Le président du mouvement Ennahdha, Rached Ghannouchi, a donné ce soir, du samedi 23 juillet 2022, une interview au journaliste de Zitouna TV, Ameur Ayed. Rached Ghannouchi a clairement appelé au boycott du référendum de Kaïs Saïed, rappelant ainsi la position du mouvement islamiste contre le projet du président de la République, et mettant en doute les résultats du référendum et tout le processus référendaire. Il a souligné que la constitution de Kaïs Saïed est le socle d'un nouveau régime dictatorial par lequel l'actuel président œuvre à s'accaparer tous les pouvoirs à la manière des « pharaons ». « Même si le projet de constitution comporte des références à l'islam, ce que nous apprécions, il restreint les libertés et installe un régime présidentialiste dans lequel tous les pouvoirs sont détenus par une seule et unique personne.

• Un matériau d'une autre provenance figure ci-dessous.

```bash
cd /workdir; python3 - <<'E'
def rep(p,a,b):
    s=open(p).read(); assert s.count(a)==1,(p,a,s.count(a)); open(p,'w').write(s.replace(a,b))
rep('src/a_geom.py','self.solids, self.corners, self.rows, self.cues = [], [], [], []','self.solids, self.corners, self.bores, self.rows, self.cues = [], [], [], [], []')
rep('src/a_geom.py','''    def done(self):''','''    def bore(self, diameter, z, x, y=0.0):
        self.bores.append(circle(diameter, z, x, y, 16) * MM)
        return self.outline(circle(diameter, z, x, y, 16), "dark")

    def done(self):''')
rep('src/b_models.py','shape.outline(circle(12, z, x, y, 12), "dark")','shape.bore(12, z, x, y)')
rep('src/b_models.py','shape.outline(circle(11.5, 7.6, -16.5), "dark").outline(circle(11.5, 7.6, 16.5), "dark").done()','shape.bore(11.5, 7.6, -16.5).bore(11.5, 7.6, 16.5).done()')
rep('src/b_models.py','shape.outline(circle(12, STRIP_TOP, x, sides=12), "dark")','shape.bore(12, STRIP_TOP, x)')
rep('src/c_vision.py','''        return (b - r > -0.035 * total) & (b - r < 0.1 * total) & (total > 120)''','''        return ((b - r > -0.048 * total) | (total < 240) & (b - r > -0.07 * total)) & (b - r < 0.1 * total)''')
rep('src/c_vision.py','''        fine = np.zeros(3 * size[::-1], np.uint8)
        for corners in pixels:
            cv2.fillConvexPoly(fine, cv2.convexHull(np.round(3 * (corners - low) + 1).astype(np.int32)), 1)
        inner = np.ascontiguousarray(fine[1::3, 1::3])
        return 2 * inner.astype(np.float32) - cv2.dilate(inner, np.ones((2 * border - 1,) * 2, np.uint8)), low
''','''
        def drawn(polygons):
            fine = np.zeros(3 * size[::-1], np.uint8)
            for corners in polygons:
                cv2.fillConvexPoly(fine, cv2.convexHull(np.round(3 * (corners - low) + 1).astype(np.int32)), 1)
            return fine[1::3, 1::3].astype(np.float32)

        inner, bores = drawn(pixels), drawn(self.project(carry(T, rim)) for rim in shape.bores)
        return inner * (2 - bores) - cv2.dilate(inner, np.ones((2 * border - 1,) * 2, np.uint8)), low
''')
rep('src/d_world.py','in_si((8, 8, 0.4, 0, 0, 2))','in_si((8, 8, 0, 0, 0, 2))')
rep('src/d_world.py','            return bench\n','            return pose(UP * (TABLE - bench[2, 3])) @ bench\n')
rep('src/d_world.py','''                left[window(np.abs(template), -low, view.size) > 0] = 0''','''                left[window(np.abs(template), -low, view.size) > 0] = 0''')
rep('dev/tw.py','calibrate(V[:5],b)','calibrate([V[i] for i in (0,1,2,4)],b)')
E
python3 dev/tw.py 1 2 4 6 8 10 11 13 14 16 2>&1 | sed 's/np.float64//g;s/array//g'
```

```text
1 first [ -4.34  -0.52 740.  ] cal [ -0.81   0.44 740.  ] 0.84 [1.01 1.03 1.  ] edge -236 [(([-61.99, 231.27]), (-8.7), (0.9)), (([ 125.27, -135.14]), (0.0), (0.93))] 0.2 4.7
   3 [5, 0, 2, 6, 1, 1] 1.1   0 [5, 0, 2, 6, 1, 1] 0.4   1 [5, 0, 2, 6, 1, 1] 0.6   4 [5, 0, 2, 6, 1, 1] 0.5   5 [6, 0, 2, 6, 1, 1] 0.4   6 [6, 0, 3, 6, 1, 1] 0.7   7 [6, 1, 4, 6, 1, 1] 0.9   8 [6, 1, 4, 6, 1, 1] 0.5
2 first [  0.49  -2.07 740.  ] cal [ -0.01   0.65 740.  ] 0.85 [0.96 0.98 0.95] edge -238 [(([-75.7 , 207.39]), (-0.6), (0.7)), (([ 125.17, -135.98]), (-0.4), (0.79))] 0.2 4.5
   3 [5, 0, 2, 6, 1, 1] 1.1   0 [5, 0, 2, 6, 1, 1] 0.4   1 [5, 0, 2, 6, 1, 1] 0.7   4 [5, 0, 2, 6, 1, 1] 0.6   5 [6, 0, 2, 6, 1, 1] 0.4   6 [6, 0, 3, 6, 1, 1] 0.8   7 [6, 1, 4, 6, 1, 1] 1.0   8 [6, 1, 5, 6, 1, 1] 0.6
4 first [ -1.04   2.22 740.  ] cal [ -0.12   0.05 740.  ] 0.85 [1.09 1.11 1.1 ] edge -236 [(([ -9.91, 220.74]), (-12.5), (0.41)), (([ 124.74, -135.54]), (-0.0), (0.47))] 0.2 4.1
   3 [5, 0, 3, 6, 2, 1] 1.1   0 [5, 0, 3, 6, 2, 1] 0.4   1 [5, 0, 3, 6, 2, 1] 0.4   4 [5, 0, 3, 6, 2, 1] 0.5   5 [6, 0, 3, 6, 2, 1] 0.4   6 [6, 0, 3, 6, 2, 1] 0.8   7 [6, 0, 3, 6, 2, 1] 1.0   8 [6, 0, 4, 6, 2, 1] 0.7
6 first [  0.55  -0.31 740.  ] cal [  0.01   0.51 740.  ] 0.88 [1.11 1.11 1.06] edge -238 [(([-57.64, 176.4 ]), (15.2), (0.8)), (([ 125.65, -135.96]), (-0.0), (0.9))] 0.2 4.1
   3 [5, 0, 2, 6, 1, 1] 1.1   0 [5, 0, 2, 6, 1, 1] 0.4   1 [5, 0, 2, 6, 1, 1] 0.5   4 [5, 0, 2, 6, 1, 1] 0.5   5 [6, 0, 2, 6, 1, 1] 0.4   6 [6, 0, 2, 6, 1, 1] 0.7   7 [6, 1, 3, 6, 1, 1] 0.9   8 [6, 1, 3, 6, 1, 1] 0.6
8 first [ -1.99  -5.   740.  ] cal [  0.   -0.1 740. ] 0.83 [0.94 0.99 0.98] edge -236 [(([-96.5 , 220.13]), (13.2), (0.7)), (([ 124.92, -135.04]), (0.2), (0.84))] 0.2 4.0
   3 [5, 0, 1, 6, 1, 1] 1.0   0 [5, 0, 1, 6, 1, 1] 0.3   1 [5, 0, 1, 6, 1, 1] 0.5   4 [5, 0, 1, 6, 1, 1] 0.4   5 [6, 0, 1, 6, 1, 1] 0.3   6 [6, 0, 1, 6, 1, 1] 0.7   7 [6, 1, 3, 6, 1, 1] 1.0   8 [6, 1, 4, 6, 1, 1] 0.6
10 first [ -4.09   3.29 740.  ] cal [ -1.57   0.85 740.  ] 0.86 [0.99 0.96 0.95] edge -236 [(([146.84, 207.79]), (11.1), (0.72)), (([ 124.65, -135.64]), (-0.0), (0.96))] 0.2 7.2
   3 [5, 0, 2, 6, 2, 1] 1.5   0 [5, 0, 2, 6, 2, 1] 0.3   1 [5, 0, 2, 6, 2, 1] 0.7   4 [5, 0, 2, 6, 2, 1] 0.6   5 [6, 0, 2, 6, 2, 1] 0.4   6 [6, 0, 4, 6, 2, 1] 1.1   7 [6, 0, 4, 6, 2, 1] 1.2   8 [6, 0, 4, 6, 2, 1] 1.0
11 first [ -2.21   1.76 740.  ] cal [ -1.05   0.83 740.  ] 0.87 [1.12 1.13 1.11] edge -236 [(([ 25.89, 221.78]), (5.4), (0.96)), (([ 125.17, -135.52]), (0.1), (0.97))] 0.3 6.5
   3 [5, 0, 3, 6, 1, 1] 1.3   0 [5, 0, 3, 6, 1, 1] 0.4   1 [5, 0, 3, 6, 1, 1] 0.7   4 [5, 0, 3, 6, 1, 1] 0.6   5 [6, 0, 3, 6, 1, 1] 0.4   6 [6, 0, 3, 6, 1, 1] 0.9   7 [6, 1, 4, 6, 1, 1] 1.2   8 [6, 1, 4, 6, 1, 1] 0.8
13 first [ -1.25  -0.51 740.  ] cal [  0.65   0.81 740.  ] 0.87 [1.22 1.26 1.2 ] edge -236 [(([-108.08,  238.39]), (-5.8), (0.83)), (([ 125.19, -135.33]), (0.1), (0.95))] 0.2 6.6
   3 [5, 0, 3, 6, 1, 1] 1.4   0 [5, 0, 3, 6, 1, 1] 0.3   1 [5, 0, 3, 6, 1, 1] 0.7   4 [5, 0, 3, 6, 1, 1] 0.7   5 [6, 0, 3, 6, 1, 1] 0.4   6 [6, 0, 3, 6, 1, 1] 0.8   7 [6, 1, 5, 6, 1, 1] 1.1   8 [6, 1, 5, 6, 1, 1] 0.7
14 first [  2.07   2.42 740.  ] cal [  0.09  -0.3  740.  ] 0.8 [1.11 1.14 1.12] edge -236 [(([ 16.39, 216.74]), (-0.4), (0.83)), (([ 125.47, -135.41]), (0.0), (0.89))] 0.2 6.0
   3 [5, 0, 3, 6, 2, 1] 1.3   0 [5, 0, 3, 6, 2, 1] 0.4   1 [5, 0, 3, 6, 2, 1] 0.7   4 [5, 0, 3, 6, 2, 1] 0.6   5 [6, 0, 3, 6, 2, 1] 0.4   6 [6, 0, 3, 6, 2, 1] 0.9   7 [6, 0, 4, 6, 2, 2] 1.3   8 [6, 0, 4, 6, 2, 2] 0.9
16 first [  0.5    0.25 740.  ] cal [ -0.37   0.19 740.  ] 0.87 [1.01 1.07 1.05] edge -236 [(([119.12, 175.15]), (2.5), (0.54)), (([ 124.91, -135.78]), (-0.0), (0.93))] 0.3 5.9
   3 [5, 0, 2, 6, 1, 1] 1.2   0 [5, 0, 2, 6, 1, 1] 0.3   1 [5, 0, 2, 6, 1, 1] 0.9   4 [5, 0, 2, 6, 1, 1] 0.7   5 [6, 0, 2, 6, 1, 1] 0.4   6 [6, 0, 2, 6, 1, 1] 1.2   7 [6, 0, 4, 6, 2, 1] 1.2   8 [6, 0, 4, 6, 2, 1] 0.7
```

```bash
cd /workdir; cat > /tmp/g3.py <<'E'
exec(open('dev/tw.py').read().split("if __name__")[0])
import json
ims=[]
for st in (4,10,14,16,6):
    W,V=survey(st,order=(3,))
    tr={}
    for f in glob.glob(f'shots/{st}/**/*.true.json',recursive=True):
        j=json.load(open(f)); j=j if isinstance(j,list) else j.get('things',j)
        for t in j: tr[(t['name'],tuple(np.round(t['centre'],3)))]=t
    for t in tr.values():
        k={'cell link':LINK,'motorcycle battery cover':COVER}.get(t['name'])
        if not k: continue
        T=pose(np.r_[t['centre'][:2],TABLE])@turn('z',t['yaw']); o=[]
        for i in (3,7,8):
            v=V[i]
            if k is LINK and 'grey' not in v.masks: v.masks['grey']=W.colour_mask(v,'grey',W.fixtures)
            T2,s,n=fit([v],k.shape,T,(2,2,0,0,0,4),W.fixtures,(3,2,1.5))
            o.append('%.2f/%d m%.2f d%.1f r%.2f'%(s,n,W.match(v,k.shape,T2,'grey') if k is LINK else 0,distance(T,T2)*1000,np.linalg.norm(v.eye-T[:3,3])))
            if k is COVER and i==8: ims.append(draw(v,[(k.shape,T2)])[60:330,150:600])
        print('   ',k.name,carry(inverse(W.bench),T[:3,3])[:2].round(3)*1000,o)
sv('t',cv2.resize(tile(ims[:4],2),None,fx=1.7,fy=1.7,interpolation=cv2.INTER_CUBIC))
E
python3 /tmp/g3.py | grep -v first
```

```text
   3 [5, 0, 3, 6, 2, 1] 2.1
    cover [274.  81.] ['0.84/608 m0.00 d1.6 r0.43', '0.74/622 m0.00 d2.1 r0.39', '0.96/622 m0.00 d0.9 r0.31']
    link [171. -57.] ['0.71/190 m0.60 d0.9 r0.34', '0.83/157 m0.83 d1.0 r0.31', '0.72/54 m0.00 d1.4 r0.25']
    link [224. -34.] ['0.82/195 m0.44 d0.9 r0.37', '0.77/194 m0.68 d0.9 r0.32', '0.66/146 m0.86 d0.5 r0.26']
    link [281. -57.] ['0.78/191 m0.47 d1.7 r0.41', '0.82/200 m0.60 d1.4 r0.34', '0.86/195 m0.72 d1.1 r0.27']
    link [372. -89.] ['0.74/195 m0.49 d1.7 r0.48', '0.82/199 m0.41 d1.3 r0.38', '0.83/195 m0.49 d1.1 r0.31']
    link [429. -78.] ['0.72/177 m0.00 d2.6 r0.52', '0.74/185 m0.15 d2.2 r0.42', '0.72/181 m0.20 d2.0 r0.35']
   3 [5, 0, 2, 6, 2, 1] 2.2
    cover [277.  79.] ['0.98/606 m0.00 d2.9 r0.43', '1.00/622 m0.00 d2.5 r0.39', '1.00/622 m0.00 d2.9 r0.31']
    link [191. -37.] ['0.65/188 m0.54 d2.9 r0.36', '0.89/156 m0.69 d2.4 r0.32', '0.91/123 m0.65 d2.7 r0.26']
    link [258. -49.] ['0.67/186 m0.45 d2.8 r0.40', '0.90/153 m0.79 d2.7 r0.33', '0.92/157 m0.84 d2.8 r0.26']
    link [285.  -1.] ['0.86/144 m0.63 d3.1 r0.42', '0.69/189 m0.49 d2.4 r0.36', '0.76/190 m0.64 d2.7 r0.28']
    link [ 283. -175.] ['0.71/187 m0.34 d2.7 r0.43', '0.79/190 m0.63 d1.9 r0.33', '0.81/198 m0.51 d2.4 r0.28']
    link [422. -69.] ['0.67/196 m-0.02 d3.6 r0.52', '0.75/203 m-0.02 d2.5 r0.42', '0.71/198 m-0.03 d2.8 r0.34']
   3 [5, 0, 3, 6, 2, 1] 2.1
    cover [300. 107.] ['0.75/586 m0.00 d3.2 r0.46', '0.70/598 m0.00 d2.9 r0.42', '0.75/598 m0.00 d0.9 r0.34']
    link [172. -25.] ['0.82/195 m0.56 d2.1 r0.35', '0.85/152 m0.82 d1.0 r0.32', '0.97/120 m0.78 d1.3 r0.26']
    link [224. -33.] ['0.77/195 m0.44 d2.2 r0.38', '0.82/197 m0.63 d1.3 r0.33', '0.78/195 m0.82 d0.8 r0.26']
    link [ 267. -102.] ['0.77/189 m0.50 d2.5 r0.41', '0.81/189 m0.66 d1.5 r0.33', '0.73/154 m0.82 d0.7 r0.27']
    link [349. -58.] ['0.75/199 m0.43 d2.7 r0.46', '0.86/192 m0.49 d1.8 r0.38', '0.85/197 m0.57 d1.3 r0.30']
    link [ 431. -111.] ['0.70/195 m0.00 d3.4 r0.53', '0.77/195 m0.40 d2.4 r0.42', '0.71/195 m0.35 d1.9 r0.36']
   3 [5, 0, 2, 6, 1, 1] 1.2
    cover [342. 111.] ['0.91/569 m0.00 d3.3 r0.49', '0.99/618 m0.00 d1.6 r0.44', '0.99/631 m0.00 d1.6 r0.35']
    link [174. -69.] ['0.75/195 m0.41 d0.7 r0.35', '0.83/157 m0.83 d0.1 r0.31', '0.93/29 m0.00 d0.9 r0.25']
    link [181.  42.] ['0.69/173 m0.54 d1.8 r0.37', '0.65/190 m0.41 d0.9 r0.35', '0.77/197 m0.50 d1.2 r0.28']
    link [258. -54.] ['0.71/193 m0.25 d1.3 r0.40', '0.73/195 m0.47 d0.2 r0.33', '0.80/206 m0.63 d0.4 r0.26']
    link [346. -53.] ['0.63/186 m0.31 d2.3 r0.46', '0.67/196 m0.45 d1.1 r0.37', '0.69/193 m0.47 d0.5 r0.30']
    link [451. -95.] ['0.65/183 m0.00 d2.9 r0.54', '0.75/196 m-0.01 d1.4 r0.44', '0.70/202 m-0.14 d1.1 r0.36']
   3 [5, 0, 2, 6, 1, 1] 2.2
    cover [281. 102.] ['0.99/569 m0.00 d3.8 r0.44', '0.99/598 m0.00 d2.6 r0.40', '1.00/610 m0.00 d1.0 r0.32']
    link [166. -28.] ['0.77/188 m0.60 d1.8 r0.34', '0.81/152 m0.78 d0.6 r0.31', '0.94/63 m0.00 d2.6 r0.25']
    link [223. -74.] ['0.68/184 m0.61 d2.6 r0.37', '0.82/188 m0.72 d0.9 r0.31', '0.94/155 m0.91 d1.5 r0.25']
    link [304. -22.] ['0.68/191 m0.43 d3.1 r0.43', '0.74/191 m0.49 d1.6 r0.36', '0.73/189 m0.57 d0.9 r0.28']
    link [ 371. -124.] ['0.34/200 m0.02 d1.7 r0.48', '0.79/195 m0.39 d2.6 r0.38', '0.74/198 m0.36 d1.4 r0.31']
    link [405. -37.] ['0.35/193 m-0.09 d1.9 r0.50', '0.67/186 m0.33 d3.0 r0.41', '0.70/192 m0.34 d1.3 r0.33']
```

Si nous devions choisir entre une constitution remplie de références à l'islam et balayant les libertés et une autre sans la moindre référence à l'islam mais garantissant les libertés et consacrant la démocratie, c'est clairement la seconde que nous choisirons » a affirmé le leader du mouvement islamiste.
Rached Ghannouchi a indiqué que la situation du pays est au pire depuis les mesures du 25 juillet 2021, évoquant la flambée des prix, la pénurie des produits de première nécessité et le harcèlement des intellectuels et des opposants. « Nous avons perdu nos libertés et n'avons pas résolu les problèmes dont nous souffrions avant le 25 juillet, y compris la question du développement. La dernière décennie n'était pas prospère mais n'était pas hors contexte. La Tunisie était une icône dans le monde et a remporté le prix Nobel de la paix pour la première fois de son histoire, et nous avons fait partie de ce processus à travers le consensus qu'il y a eu entre Ennahda et le président Béji Caïd Essebsi, et le consensus entre islamistes modérés et laïcs modérés » a poursuivi Rached Ghannouchi.
Concernant la constitution soumise au référendum, le chef du mouvement Ennahdha a déclaré qu'il s'agit d'une constitution qui a été faite sur mesure par Kaïs Saïed pour Kaïs Saïed contrairement à la constitution de 2014 qui a été élaborée par les forces politiques et civiles, dans le consensus.
Le chef du mouvement Ennahdha a déclaré qu'il n'y a rien à attendre de bon d'une constitution écrite sur mesure, estimant que Kaïs Saïed- qu'il a sans cesse appelé par son unique prénom- se sent investi d'une mission divine et qu'il refuse systématiquement tout dialogue, malgré les appels répétés des forces qui l'entourent. « Ce projet de constitution n'appartient pas à l'ère moderne et nous fera replonger dans l'ère des sultans et des pharaons. Des dictateurs qui se prennent pour dieu. Celui qui a initié ce jeu, est celui qui en a posé les règles et ses discours sont des projets de guerre civile. Il n'y a pas plus grand danger que la dictature et l'exclusion » a-t-il ajouté.
Rached Ghannouchi a également évoqué le projet d'un Front d'opposition qui devra se pencher sur les questions économiques et proposer un plan de sauvetage du pays avec l'organisation, à terme, d'élections « législatives et présidentielle anticipées ».
Il convient de rappeler que l'animateur Ameur Ayed avait été arrêté en octobre 2021 pour avoir qualifié le président de la République « de frère d'Hitler », de « enfant illégitime » avant d'ajouter qu' il « se cachait sous les jupons d'une femme pour sauver son coup d'Etat ».